In recent news, a bite from a red fire ant from Latin America is enough to cause humans to slip into a coma, while giant snails munch on crops and vegetables in South China, and the invasive trees from Central Asia are causing a threat in the ecosystem of northwest China.
Due to this threat and influx of non-native species, China worries on the adverse effects this may bring about; thus, experts are calling for specific laws and regulations in controlling the spread of these species.
According to the fourth National Seminar on Biological Invasion, 51 out of the 100 threatening invasive species in the world were found in China. The seminar was held this week in Nanning, the capital of south China's Guangxi Zhuang Autonomous Region.
Of the 40 million trees that die due to insect damage annually, two-thirds suffered due to non-native species.

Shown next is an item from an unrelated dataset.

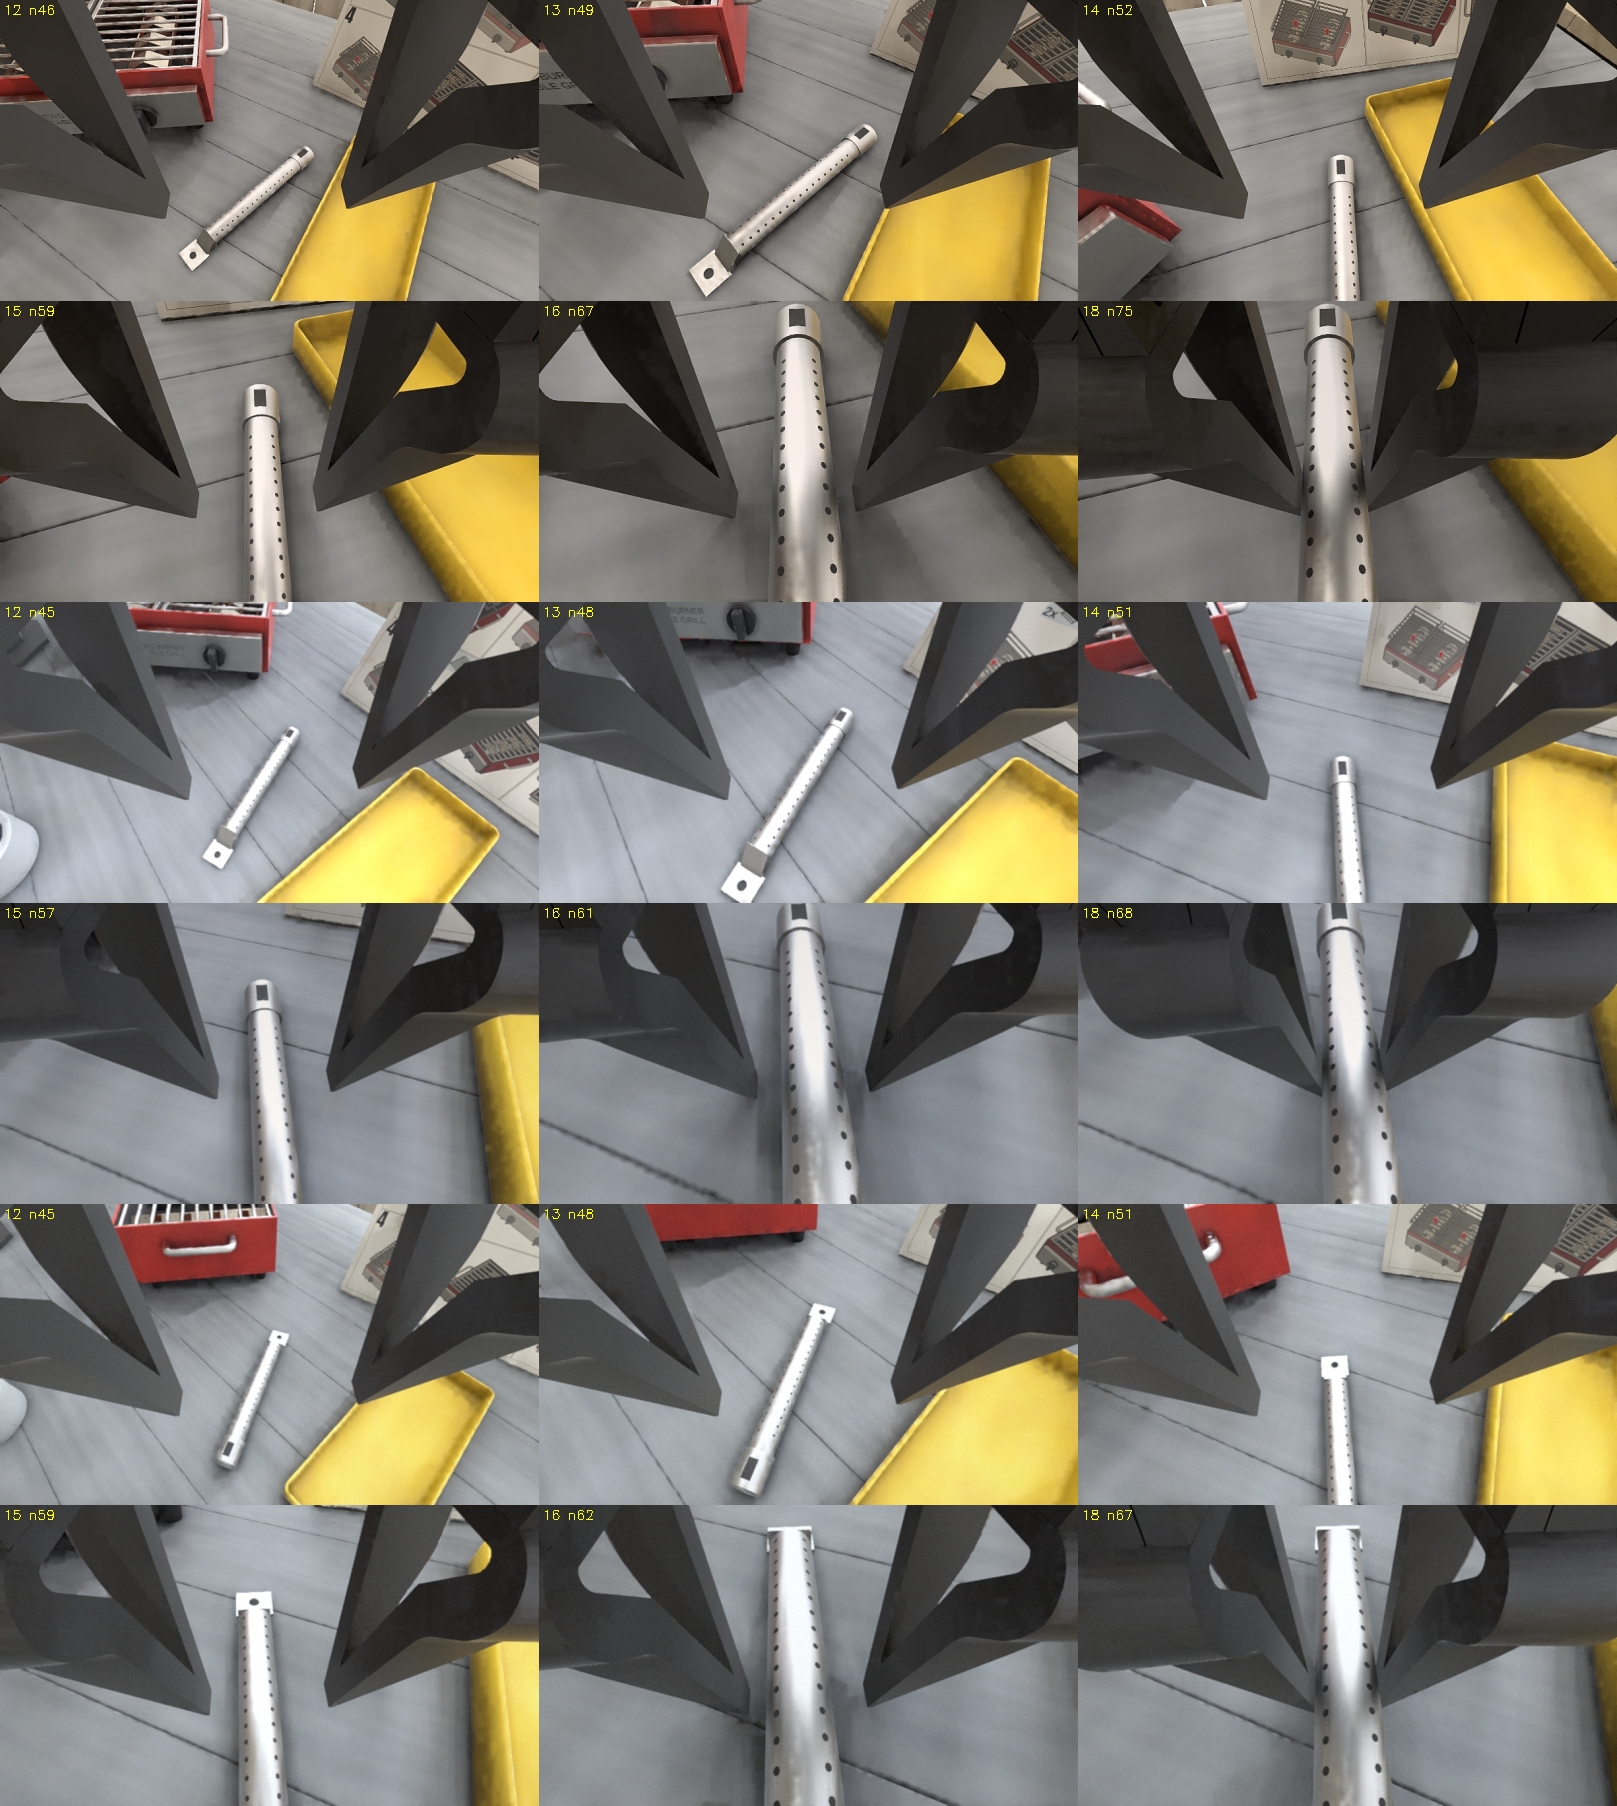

In 2000, only 500 batches of non-native species were intercepted, but these numbers skyrocketed to 610,000 in 2013, according to Zhao Shucong, head of China's national forestry bureau.
In the last century, there were 25 foreign species that have been recorded to have made its way into China. Today, experts have found 13 new species in the last 14 years alone.
"In the decade before 2004, only one or two invasive species were found, but in the past ten years, we have discovered at least one new non-native species each year," said Liu Wanxue, an expert on biological invasion at the Chinese Academy of Agricultural Sciences.
"It is necessary for China to come up with a comprehensive warning mechanism to stop them entering the country," Liu explained.